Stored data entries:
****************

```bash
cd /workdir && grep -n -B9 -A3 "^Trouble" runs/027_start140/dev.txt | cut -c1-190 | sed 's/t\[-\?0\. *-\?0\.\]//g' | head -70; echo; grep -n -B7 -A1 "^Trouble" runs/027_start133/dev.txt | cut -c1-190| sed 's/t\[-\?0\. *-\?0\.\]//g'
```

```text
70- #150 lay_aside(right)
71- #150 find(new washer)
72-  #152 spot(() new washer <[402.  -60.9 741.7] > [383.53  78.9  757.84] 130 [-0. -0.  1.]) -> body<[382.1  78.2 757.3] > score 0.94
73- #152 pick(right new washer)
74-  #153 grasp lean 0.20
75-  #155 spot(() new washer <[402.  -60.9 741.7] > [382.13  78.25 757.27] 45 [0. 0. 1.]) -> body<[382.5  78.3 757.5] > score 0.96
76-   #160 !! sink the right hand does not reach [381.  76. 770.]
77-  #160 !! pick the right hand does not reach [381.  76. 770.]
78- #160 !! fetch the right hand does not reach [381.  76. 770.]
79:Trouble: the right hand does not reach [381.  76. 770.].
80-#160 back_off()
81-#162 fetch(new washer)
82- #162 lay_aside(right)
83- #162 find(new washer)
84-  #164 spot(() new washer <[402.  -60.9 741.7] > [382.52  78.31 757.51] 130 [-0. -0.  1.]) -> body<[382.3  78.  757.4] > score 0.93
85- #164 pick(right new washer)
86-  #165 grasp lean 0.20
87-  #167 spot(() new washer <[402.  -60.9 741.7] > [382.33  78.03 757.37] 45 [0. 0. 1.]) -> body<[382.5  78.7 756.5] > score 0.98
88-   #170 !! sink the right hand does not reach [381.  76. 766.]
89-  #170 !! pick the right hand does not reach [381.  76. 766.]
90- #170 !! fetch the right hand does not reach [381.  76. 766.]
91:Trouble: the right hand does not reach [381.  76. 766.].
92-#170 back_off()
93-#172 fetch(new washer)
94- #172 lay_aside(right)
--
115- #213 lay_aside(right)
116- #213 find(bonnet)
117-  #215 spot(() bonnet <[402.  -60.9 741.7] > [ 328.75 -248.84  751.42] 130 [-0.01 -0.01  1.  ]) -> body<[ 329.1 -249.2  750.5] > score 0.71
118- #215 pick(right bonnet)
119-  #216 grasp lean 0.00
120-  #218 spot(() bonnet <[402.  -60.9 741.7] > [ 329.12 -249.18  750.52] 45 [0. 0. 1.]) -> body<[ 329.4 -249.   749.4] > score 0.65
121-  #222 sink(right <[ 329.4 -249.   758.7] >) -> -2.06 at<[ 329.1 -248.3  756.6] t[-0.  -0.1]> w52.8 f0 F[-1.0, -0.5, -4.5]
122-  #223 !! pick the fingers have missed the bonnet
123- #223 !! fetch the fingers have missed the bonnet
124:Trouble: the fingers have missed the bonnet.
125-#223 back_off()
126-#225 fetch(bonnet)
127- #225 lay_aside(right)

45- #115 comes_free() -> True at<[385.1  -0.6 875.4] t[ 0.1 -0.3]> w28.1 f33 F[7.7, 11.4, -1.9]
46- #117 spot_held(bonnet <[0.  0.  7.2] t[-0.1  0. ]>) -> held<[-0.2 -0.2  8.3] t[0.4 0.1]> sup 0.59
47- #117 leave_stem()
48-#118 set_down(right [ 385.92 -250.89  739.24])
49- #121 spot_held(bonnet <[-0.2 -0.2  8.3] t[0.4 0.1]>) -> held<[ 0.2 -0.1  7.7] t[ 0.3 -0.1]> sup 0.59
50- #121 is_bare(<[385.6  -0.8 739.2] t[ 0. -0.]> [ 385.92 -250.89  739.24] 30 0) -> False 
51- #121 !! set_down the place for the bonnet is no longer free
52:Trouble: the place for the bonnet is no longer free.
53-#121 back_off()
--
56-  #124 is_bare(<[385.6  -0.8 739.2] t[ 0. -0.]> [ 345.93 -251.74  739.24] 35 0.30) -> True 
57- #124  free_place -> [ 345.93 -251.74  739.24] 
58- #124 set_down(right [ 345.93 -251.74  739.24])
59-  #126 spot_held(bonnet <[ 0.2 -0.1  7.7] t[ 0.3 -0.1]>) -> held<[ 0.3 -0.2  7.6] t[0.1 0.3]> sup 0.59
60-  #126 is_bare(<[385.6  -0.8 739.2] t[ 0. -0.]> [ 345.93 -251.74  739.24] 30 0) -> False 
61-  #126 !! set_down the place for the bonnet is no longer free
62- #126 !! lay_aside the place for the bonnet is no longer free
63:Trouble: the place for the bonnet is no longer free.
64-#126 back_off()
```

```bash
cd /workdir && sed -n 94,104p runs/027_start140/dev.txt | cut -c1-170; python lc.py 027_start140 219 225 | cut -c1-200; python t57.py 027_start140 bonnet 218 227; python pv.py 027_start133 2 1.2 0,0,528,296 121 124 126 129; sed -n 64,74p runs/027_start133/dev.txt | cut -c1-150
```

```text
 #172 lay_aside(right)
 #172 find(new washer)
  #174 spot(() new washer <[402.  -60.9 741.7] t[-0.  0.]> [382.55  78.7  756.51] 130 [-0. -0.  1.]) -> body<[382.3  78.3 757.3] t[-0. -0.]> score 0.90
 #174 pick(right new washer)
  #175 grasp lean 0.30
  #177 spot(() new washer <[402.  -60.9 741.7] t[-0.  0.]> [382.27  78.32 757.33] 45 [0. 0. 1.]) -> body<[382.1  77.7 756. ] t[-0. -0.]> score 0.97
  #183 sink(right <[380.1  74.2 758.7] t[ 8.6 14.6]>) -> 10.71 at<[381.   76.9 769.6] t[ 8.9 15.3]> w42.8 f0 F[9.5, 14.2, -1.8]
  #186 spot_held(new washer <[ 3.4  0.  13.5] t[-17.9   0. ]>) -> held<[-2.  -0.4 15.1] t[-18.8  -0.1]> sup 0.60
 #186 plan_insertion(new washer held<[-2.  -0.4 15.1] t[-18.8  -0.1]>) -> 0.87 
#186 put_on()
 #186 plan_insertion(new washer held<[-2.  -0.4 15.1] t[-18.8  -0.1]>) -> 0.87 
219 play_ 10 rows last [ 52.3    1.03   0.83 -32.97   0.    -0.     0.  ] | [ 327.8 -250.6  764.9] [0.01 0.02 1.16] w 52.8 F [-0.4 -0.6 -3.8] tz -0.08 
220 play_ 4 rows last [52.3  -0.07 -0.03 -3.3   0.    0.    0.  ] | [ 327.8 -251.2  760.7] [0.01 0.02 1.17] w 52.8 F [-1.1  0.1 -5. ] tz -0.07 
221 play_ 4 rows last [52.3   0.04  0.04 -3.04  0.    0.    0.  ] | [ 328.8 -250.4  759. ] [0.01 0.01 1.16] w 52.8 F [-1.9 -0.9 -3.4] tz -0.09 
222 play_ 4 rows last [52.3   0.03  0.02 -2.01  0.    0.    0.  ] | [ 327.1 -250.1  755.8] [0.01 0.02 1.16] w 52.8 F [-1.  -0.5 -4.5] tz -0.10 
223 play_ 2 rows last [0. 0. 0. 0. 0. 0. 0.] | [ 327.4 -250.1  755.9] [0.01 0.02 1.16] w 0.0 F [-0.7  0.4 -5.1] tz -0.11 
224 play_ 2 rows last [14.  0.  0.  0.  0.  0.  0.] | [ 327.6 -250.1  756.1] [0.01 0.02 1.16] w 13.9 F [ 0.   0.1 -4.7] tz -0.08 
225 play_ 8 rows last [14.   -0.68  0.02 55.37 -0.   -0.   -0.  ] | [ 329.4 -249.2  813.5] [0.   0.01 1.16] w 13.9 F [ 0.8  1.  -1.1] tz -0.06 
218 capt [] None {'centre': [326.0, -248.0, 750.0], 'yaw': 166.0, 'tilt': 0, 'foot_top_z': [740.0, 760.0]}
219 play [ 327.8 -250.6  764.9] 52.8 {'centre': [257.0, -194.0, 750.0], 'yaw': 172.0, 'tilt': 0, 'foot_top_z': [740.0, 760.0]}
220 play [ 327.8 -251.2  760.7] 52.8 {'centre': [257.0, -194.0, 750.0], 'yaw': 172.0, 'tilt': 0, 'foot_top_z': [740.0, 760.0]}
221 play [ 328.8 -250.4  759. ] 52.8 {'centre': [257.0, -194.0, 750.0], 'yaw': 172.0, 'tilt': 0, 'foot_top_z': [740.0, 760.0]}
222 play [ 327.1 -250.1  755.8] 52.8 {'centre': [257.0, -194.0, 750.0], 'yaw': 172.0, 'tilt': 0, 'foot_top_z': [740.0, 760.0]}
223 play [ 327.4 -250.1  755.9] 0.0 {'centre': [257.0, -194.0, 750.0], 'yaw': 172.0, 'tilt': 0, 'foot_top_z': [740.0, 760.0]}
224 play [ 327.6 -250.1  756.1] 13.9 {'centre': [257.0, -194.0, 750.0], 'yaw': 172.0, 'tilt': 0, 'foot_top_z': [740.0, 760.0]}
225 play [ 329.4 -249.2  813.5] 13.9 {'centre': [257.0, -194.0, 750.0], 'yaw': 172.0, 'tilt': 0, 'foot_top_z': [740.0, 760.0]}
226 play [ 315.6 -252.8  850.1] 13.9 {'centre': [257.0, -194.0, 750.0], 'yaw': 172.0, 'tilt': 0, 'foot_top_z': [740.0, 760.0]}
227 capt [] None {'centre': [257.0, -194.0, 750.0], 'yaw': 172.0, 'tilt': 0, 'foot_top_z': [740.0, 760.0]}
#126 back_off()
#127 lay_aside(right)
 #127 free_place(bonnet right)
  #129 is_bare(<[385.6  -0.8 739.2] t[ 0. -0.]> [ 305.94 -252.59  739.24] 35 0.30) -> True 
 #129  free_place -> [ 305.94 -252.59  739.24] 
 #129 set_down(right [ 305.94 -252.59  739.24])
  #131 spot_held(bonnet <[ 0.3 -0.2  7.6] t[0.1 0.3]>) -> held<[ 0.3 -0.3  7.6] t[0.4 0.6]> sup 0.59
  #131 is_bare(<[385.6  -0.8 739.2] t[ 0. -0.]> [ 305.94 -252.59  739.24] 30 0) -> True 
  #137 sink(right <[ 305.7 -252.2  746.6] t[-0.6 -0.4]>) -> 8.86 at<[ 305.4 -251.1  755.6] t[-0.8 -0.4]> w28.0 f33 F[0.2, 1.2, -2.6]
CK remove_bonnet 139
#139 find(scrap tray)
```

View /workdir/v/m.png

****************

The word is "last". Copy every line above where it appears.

219 play_ 10 rows last [ 52.3    1.03   0.83 -32.97   0.    -0.     0.  ] | [ 327.8 -250.6  764.9] [0.01 0.02 1.16] w 52.8 F [-0.4 -0.6 -3.8] tz -0.08 
220 play_ 4 rows last [52.3  -0.07 -0.03 -3.3   0.    0.    0.  ] | [ 327.8 -251.2  760.7] [0.01 0.02 1.17] w 52.8 F [-1.1  0.1 -5. ] tz -0.07 
221 play_ 4 rows last [52.3   0.04  0.04 -3.04  0.    0.    0.  ] | [ 328.8 -250.4  759. ] [0.01 0.01 1.16] w 52.8 F [-1.9 -0.9 -3.4] tz -0.09 
222 play_ 4 rows last [52.3   0.03  0.02 -2.01  0.    0.    0.  ] | [ 327.1 -250.1  755.8] [0.01 0.02 1.16] w 52.8 F [-1.  -0.5 -4.5] tz -0.10 
223 play_ 2 rows last [0. 0. 0. 0. 0. 0. 0.] | [ 327.4 -250.1  755.9] [0.01 0.02 1.16] w 0.0 F [-0.7  0.4 -5.1] tz -0.11 
224 play_ 2 rows last [14.  0.  0.  0.  0.  0.  0.] | [ 327.6 -250.1  756.1] [0.01 0.02 1.16] w 13.9 F [ 0.   0.1 -4.7] tz -0.08 
225 play_ 8 rows last [14.   -0.68  0.02 55.37 -0.   -0.   -0.  ] | [ 329.4 -249.2  813.5] [0.   0.01 1.16] w 13.9 F [ 0.8  1.  -1.1] tz -0.06 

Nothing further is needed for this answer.